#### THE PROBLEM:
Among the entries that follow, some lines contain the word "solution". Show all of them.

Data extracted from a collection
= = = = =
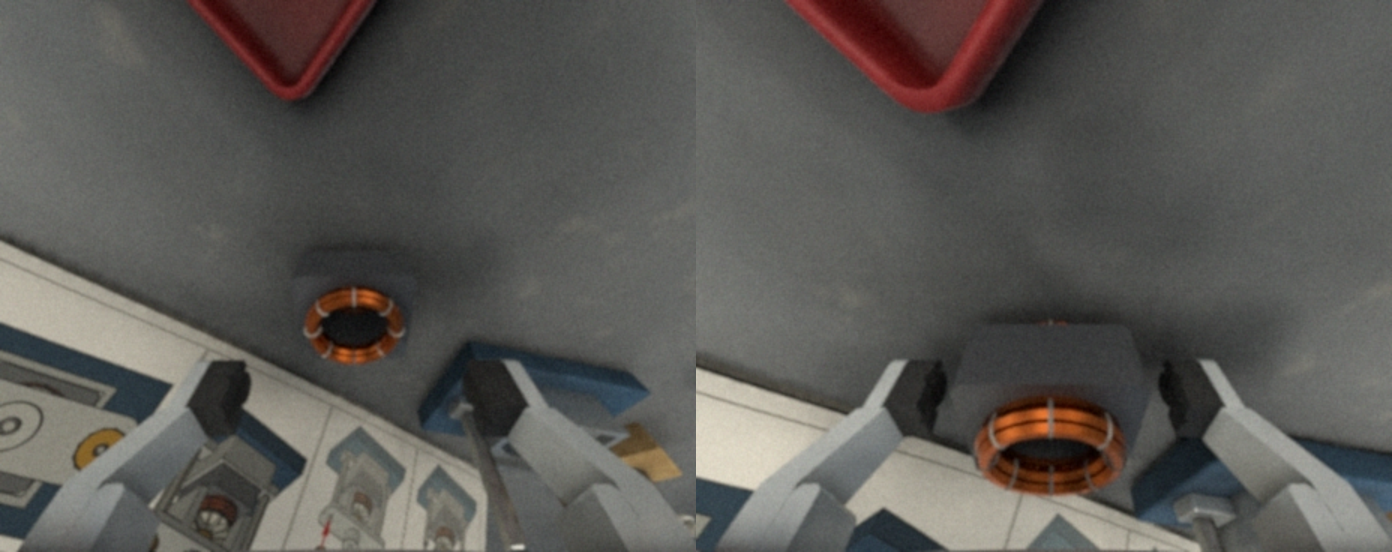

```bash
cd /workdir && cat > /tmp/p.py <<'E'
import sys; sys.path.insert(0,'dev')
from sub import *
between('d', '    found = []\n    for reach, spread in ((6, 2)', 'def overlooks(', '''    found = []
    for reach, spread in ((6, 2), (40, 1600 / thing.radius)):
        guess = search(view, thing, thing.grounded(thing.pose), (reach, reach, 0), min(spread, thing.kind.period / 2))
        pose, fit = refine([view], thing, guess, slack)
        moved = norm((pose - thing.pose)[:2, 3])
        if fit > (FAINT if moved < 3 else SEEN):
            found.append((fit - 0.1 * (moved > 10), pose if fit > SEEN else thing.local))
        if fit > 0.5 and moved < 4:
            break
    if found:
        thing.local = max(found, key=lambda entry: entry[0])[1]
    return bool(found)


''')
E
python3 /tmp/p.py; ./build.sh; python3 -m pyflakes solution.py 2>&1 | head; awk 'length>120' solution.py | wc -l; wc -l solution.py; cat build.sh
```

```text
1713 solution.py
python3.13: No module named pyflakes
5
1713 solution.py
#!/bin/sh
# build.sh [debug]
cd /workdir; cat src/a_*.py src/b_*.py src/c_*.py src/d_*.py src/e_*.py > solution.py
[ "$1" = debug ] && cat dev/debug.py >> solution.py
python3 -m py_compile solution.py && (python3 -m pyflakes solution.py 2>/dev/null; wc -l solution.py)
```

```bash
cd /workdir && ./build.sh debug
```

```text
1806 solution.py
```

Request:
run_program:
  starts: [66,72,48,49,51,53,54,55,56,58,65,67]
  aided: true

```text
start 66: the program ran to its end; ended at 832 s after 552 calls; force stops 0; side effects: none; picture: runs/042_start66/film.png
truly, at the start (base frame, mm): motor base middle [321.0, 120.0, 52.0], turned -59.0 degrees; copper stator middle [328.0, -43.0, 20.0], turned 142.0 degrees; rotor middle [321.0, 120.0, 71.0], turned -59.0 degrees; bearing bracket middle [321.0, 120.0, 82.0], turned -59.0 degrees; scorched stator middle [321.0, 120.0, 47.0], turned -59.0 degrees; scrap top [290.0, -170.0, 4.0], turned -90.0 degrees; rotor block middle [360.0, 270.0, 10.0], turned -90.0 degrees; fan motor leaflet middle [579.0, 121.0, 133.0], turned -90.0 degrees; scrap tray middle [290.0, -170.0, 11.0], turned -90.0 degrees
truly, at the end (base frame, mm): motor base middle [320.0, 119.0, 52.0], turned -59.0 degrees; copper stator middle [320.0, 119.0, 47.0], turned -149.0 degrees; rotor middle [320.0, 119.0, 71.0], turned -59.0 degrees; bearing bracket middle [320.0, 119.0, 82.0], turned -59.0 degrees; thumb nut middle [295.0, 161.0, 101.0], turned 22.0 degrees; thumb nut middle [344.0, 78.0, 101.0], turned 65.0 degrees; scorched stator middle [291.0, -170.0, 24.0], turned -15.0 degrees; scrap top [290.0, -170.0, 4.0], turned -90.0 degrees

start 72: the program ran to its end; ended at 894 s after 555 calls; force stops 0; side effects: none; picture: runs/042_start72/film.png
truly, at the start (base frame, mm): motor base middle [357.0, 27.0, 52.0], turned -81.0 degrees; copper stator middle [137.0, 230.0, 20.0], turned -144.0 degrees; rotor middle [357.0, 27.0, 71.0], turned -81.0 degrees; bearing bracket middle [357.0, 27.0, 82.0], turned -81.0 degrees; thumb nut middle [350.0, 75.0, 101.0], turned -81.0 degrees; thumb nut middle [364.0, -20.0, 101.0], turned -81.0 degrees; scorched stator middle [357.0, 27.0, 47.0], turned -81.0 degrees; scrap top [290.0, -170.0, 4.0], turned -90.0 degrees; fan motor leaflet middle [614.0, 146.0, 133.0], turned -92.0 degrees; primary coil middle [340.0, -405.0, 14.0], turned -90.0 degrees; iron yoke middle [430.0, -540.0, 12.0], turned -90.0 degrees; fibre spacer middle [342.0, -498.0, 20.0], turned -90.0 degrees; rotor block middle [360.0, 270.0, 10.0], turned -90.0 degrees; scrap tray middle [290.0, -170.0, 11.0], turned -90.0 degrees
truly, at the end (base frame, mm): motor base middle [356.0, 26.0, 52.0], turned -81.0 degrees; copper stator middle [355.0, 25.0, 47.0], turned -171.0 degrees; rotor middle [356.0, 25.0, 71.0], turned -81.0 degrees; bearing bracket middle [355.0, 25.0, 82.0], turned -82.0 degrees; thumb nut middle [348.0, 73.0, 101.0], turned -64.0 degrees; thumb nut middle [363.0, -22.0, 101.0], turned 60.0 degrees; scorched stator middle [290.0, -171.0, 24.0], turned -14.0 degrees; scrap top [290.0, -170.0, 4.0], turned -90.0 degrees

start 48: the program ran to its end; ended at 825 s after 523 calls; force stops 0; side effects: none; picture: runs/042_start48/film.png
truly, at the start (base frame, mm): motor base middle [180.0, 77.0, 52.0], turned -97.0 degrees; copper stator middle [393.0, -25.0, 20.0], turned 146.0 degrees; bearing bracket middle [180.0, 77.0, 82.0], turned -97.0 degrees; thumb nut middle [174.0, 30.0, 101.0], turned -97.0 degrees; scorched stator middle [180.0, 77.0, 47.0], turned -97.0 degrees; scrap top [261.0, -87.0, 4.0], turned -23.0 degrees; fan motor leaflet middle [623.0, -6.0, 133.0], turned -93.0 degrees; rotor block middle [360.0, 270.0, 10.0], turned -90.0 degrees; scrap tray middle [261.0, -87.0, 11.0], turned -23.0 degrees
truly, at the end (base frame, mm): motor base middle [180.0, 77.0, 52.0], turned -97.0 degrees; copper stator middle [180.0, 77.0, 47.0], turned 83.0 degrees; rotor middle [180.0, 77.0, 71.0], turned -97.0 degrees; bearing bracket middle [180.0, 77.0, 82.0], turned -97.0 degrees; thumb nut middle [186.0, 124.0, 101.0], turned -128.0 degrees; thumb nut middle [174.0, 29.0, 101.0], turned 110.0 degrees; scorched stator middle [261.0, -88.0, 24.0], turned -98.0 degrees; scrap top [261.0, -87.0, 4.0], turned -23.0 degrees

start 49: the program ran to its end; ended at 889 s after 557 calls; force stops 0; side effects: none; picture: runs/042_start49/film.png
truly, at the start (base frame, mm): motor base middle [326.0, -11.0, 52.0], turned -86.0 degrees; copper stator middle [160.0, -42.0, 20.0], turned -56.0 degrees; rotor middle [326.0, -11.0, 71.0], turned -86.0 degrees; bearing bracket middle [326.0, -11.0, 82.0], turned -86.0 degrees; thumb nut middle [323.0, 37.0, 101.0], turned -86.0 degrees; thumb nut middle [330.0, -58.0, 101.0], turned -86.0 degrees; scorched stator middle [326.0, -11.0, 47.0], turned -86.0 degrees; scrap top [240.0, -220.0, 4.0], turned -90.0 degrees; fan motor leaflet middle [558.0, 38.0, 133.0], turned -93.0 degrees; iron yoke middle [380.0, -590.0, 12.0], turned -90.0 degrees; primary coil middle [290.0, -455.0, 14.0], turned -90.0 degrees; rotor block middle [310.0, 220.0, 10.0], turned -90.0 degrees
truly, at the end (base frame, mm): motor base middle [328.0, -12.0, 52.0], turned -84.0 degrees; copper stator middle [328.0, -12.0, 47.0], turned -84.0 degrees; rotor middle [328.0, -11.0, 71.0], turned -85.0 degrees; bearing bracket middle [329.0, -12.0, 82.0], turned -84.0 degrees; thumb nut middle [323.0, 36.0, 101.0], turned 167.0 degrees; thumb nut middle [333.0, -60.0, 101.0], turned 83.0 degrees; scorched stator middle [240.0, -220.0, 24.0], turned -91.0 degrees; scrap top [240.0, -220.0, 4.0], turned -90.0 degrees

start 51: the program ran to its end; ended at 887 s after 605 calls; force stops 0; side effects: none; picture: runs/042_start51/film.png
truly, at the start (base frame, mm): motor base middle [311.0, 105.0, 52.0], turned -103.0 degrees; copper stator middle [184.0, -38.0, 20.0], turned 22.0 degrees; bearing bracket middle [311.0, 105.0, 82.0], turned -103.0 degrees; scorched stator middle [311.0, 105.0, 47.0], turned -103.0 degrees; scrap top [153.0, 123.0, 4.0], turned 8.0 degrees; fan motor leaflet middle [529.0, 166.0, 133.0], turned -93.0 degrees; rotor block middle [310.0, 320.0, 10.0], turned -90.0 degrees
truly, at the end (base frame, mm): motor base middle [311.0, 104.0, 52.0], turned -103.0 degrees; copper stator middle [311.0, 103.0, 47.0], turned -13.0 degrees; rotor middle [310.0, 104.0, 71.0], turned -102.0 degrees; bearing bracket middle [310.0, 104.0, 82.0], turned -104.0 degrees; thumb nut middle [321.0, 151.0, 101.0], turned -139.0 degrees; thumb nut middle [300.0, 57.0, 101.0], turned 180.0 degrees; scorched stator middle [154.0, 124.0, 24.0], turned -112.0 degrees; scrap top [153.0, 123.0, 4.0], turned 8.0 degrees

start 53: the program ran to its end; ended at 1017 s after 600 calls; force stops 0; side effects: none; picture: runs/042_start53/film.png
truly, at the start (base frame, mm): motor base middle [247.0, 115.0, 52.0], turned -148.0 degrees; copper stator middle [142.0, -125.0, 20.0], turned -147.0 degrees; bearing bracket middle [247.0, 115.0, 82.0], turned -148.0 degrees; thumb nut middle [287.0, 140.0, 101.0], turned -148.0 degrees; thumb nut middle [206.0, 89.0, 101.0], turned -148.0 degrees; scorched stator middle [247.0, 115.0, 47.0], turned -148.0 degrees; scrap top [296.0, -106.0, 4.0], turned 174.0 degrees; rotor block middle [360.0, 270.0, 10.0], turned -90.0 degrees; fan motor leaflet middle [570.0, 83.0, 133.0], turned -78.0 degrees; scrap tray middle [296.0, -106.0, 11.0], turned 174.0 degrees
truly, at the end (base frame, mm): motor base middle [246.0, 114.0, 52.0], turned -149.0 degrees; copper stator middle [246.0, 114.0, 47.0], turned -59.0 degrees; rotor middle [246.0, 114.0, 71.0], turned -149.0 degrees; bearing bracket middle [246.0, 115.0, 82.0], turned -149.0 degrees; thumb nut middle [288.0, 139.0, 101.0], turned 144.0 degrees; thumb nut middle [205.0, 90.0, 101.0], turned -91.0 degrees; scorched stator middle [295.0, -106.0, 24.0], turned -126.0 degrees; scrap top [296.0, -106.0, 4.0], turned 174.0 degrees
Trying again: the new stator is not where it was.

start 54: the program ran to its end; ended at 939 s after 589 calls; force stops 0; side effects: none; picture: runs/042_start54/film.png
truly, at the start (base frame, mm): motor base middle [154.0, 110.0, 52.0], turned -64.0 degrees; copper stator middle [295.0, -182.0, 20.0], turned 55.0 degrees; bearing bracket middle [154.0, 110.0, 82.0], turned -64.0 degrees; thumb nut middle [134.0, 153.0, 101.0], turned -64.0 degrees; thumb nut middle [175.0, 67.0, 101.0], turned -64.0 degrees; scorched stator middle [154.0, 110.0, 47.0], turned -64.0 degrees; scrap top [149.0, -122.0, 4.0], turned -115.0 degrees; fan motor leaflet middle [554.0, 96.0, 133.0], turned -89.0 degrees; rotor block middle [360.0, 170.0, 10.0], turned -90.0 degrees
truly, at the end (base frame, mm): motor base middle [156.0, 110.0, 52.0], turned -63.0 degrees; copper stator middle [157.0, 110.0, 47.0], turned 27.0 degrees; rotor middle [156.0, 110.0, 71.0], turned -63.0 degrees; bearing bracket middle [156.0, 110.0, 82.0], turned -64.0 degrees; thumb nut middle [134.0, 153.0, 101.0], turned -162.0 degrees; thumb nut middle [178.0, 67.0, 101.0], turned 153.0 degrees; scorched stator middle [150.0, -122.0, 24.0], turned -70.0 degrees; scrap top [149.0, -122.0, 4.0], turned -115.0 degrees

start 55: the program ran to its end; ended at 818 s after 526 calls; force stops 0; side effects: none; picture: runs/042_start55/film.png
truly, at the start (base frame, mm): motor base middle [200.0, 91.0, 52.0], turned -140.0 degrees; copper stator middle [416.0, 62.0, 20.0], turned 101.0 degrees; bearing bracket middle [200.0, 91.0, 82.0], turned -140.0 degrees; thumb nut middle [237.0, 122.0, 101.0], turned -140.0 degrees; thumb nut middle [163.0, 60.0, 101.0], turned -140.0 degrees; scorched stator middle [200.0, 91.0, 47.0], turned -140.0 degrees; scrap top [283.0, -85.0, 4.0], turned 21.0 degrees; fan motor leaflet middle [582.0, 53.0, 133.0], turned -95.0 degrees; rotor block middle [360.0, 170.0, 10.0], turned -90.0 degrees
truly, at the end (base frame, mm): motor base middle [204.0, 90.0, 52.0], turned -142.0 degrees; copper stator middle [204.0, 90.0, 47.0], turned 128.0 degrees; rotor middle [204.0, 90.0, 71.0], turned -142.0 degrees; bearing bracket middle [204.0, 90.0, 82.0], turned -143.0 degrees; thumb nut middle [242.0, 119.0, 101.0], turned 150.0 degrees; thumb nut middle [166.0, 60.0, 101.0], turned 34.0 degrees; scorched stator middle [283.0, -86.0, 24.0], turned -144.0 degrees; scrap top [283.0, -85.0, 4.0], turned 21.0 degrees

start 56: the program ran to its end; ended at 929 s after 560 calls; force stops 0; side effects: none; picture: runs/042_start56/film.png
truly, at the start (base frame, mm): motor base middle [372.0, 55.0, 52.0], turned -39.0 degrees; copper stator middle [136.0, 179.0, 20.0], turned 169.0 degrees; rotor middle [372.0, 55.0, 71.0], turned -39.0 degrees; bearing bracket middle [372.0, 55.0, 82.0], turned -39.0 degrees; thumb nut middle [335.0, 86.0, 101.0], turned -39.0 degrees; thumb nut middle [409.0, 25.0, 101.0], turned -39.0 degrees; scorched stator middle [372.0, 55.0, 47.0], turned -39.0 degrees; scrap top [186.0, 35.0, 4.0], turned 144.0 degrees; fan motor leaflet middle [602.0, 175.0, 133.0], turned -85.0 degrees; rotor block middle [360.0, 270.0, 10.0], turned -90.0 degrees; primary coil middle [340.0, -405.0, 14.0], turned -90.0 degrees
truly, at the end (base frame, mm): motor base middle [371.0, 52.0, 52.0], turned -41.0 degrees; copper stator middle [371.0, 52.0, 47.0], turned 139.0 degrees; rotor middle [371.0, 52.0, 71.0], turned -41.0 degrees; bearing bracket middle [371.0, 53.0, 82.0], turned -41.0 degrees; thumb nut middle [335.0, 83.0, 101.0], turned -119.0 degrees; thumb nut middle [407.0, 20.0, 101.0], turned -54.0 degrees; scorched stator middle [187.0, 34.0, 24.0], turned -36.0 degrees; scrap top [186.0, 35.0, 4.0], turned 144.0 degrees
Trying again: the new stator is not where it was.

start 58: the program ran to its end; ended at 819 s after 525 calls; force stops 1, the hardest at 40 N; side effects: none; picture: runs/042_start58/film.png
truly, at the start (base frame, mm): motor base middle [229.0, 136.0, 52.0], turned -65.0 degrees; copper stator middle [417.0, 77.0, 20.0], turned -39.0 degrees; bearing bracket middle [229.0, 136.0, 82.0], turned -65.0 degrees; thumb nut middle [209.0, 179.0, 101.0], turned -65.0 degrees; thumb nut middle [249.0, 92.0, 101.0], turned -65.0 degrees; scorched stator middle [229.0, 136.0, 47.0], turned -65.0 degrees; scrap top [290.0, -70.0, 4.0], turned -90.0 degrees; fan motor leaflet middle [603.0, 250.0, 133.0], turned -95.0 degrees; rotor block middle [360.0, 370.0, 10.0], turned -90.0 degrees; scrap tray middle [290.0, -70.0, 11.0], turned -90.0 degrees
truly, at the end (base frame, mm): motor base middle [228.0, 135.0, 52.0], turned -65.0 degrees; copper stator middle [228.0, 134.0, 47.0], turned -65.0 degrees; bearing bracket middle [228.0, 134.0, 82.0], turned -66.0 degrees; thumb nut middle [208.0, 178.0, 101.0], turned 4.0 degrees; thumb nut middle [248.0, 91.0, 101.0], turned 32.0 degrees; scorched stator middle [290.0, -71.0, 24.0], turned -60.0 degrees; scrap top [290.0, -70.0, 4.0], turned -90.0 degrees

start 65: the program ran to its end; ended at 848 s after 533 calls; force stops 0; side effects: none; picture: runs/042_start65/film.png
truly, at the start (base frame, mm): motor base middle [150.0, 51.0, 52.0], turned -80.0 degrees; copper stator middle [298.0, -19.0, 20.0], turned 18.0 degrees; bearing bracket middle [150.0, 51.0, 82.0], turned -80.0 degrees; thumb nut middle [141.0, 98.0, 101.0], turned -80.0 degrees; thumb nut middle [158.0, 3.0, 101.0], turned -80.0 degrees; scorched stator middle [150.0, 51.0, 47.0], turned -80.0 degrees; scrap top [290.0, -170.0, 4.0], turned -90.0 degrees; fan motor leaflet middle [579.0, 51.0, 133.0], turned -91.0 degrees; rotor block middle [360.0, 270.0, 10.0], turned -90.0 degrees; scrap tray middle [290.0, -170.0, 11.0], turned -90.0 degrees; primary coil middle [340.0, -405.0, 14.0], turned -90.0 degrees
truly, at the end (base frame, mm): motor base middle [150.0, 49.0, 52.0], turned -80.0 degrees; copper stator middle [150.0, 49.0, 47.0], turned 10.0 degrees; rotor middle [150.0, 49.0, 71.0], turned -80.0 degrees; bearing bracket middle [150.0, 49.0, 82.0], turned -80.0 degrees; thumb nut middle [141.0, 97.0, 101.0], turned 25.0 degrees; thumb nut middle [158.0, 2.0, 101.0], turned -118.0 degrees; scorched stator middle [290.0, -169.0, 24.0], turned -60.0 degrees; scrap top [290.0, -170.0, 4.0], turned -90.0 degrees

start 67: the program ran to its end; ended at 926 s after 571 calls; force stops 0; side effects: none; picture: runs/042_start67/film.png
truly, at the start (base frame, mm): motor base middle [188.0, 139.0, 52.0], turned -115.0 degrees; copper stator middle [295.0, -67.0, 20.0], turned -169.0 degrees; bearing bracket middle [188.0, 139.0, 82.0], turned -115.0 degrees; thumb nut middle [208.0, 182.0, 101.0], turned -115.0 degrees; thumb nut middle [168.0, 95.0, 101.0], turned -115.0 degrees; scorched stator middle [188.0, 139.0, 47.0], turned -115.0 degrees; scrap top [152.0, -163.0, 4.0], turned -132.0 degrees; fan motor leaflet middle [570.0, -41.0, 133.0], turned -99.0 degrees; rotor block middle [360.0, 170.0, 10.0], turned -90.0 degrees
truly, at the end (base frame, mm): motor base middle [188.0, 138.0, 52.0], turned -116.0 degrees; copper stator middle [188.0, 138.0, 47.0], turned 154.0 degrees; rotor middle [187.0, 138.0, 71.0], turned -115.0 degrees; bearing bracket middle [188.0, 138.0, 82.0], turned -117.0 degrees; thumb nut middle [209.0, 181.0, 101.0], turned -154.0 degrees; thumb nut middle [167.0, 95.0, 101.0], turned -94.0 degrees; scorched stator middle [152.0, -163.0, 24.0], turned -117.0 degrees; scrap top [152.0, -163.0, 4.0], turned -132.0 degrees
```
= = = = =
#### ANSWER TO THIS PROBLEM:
python3 /tmp/p.py; ./build.sh; python3 -m pyflakes solution.py 2>&1 | head; awk 'length>120' solution.py | wc -l; wc -l solution.py; cat build.sh
1713 solution.py
1713 solution.py
cd /workdir; cat src/a_*.py src/b_*.py src/c_*.py src/d_*.py src/e_*.py > solution.py
[ "$1" = debug ] && cat dev/debug.py >> solution.py
python3 -m py_compile solution.py && (python3 -m pyflakes solution.py 2>/dev/null; wc -l solution.py)
1806 solution.py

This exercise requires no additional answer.